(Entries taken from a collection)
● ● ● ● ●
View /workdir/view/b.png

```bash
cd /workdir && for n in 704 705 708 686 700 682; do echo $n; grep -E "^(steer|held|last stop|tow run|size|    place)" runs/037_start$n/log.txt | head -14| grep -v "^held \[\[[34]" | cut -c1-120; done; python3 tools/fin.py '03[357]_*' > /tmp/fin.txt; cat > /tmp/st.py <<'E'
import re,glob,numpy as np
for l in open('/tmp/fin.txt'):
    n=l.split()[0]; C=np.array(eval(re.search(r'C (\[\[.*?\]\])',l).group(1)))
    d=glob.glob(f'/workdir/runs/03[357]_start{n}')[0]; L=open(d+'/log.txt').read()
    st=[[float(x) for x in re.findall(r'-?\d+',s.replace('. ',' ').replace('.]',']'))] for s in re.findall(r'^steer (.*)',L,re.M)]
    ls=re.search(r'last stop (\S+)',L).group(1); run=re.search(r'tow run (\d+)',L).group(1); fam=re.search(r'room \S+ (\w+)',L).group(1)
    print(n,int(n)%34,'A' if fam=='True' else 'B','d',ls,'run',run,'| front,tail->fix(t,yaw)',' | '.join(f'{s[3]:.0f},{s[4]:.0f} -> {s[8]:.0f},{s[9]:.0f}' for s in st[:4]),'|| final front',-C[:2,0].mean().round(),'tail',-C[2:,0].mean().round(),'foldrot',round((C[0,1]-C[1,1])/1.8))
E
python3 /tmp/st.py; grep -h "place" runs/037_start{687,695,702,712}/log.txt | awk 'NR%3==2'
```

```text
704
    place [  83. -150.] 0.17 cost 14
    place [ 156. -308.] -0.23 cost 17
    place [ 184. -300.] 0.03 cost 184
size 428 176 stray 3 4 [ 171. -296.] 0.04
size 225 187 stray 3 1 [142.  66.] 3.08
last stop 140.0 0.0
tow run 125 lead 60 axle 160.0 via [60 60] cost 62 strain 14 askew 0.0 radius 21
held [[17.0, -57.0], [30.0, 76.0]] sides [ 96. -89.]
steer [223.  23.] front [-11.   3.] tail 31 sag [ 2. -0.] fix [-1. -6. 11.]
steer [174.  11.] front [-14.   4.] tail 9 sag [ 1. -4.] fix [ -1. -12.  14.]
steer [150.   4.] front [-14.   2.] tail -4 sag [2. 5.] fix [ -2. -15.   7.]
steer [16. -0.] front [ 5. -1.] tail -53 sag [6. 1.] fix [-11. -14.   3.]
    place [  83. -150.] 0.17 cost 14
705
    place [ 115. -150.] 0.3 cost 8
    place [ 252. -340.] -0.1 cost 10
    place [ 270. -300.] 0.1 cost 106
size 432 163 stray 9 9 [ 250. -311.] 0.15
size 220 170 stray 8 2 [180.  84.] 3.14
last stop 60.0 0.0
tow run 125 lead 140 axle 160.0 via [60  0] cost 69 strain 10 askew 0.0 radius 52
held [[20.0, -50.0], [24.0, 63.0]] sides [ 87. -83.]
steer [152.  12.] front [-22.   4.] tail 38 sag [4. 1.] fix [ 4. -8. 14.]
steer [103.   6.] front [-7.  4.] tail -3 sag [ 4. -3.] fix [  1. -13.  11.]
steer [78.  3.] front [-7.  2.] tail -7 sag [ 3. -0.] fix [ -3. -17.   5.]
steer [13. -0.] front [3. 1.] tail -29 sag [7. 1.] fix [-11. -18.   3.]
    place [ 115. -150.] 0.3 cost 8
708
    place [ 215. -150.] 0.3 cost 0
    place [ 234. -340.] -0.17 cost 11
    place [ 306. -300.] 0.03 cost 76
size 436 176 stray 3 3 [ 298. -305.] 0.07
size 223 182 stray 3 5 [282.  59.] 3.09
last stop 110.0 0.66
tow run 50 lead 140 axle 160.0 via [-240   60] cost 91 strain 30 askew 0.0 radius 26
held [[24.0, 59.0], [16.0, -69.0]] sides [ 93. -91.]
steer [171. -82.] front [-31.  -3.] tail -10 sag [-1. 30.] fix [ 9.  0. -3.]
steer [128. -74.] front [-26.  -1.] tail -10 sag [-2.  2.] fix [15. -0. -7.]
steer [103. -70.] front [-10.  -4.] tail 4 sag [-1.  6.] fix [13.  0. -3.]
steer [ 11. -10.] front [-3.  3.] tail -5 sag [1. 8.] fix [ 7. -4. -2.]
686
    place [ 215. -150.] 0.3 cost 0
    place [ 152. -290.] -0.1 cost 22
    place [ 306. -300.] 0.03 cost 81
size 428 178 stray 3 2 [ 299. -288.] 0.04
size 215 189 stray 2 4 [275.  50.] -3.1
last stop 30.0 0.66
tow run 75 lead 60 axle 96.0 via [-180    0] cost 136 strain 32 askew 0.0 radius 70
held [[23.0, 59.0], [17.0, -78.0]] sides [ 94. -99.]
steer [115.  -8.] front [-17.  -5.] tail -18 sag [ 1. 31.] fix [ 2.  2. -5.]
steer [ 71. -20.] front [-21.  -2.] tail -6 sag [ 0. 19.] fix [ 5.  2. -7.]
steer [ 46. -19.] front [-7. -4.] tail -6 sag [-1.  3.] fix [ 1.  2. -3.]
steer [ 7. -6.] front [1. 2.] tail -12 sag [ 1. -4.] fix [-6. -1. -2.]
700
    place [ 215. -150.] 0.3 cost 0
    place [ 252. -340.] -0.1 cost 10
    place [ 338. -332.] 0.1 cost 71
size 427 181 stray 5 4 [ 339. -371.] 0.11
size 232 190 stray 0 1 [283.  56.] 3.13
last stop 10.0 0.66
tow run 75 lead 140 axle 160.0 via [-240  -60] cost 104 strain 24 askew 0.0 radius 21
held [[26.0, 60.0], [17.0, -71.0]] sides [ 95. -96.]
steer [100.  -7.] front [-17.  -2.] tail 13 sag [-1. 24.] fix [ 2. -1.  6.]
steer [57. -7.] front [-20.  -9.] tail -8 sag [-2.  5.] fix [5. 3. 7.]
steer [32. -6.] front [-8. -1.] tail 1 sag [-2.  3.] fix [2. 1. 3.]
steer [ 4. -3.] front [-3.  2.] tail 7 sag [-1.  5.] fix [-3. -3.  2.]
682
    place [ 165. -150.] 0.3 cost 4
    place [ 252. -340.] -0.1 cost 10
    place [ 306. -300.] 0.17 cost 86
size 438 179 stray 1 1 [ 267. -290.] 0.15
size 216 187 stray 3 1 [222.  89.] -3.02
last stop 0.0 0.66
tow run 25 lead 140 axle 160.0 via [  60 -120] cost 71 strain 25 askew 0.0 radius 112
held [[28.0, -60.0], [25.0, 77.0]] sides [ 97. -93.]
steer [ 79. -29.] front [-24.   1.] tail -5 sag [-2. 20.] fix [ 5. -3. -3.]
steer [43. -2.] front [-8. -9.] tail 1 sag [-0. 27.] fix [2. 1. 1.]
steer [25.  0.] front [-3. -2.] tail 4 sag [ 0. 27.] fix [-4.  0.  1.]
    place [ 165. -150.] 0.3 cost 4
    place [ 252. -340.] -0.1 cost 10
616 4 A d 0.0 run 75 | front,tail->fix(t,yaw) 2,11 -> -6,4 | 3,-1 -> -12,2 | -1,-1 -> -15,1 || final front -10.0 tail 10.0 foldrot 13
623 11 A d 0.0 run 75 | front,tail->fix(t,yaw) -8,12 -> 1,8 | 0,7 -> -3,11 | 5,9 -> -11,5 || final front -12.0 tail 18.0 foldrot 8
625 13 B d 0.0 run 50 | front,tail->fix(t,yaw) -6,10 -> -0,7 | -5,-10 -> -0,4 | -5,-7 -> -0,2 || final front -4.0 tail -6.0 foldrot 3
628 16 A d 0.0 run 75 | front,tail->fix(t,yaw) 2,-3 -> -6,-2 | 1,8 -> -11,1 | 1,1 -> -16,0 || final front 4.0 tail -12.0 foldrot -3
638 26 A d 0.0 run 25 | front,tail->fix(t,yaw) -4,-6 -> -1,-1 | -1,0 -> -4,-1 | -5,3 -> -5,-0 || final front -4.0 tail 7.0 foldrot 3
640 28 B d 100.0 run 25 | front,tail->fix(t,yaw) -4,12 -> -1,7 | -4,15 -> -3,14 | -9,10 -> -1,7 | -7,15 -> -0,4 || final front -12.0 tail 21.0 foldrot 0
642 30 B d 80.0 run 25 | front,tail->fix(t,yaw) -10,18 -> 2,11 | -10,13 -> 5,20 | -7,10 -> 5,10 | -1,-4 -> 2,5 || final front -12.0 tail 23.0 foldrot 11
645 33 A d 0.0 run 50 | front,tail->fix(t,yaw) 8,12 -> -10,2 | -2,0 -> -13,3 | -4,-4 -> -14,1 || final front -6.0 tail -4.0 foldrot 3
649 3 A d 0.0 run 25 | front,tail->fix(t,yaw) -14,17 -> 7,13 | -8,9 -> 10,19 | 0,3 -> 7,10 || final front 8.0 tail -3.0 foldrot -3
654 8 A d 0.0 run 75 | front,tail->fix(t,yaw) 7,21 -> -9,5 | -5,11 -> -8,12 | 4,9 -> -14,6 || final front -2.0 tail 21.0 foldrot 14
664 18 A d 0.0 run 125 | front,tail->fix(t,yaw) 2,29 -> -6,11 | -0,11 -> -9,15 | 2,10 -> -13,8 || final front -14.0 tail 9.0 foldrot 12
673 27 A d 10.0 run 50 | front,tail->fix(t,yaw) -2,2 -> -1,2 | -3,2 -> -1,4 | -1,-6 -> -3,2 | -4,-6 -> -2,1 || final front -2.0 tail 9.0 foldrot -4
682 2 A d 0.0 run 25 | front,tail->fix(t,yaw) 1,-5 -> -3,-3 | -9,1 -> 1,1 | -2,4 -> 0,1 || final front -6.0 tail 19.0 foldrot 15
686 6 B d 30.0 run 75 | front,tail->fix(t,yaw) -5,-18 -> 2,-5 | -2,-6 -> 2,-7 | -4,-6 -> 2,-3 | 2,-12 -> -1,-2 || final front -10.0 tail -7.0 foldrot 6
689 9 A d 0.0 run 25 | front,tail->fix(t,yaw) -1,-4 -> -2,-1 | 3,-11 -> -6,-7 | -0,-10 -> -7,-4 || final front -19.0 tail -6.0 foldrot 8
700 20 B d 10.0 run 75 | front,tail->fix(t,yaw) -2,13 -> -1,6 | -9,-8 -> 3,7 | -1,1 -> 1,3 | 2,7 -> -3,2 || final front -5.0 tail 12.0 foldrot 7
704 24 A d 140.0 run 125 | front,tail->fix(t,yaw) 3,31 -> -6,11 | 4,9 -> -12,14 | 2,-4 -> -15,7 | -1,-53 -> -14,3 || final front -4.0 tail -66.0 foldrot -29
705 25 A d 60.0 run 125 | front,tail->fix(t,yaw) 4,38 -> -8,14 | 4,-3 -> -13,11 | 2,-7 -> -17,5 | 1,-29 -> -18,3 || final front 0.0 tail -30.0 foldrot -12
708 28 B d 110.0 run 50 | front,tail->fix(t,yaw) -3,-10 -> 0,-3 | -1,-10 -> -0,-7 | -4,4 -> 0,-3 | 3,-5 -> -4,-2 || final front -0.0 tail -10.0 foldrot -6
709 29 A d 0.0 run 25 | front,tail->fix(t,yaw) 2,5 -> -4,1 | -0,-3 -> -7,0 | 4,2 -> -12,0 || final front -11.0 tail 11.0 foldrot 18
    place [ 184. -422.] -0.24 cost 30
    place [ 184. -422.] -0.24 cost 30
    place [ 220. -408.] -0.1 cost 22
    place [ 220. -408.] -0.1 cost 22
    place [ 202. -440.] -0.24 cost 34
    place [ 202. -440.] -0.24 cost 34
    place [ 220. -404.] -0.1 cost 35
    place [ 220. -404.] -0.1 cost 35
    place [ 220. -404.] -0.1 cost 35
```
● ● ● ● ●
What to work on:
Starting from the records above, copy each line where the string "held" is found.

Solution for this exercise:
cd /workdir && for n in 704 705 708 686 700 682; do echo $n; grep -E "^(steer|held|last stop|tow run|size|    place)" runs/037_start$n/log.txt | head -14| grep -v "^held \[\[[34]" | cut -c1-120; done; python3 tools/fin.py '03[357]_*' > /tmp/fin.txt; cat > /tmp/st.py <<'E'
held [[17.0, -57.0], [30.0, 76.0]] sides [ 96. -89.]
held [[20.0, -50.0], [24.0, 63.0]] sides [ 87. -83.]
held [[24.0, 59.0], [16.0, -69.0]] sides [ 93. -91.]
held [[23.0, 59.0], [17.0, -78.0]] sides [ 94. -99.]
held [[26.0, 60.0], [17.0, -71.0]] sides [ 95. -96.]
held [[28.0, -60.0], [25.0, 77.0]] sides [ 97. -93.]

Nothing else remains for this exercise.